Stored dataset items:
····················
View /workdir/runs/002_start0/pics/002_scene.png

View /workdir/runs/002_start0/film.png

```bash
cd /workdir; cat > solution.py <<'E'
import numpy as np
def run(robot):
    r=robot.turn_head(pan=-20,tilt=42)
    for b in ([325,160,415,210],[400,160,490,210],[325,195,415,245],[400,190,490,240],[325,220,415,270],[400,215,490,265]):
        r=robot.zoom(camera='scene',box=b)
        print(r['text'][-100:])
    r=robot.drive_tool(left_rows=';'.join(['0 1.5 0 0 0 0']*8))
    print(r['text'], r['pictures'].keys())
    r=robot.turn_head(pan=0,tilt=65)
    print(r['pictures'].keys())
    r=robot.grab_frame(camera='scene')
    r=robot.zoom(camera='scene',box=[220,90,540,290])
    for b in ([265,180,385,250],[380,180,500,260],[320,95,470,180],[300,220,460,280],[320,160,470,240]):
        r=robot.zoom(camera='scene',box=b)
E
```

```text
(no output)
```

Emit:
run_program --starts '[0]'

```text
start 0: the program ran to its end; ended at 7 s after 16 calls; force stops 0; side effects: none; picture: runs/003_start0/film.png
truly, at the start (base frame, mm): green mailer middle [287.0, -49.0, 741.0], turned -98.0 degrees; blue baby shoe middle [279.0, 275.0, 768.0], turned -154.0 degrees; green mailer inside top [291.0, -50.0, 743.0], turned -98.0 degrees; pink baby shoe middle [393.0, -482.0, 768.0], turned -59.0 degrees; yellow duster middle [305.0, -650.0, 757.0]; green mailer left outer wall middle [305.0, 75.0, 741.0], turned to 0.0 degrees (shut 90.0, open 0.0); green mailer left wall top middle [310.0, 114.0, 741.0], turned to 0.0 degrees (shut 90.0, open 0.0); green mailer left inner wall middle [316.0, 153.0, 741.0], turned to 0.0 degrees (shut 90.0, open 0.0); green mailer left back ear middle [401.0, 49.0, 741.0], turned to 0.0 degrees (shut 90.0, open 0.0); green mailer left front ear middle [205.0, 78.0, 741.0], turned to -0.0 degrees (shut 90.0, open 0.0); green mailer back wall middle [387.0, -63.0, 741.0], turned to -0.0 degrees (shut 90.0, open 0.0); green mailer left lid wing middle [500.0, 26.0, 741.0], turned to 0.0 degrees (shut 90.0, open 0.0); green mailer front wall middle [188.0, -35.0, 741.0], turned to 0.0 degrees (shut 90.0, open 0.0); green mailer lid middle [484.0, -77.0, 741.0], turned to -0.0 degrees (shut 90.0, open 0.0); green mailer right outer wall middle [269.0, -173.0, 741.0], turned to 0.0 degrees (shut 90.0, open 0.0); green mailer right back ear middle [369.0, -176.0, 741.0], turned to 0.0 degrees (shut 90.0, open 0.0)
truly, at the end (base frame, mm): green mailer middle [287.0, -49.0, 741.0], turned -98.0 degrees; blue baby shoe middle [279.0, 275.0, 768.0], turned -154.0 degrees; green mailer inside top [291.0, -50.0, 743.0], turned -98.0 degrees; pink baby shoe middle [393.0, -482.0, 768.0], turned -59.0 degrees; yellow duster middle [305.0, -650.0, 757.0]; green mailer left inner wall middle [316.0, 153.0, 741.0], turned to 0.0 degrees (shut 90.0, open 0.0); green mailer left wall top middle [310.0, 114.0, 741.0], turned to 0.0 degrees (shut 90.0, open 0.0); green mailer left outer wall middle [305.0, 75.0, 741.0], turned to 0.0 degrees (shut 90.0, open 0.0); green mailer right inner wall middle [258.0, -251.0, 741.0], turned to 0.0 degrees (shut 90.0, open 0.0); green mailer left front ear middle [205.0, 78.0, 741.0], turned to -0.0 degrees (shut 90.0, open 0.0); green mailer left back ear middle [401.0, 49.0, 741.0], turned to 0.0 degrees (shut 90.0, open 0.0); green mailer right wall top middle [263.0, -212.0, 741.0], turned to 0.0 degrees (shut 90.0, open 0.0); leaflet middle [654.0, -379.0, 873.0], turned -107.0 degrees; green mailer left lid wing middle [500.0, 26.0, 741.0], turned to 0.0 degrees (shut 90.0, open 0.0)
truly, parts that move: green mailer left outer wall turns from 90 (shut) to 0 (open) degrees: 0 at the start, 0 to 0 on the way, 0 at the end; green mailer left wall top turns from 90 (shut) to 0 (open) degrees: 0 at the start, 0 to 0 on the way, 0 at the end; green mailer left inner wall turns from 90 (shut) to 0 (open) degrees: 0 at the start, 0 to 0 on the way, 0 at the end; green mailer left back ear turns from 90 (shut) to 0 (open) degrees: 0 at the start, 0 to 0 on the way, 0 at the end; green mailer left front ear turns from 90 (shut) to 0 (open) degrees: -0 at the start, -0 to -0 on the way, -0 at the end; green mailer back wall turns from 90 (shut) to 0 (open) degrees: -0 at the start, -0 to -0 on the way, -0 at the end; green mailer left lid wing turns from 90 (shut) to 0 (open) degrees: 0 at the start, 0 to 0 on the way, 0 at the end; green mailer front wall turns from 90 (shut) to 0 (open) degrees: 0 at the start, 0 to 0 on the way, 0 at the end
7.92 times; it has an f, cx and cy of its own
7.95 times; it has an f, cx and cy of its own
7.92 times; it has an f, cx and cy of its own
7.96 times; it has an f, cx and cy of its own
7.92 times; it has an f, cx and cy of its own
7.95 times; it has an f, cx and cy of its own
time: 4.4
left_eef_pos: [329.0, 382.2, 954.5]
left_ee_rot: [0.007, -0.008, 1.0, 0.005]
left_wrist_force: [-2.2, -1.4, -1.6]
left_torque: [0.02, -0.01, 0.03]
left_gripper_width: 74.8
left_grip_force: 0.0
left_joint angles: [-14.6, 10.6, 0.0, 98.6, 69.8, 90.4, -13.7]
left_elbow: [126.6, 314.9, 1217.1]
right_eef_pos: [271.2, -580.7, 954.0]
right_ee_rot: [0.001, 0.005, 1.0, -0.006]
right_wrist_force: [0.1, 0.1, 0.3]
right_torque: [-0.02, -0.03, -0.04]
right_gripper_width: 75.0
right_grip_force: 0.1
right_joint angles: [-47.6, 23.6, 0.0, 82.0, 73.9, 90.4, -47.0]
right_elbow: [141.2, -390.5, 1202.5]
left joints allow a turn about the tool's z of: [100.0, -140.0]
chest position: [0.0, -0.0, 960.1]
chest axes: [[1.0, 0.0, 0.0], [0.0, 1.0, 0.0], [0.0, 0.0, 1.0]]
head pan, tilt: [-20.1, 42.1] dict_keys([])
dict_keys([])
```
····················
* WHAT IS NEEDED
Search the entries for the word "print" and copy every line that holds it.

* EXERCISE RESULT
        print(r['text'][-100:])
    print(r['text'], r['pictures'].keys())
    print(r['pictures'].keys())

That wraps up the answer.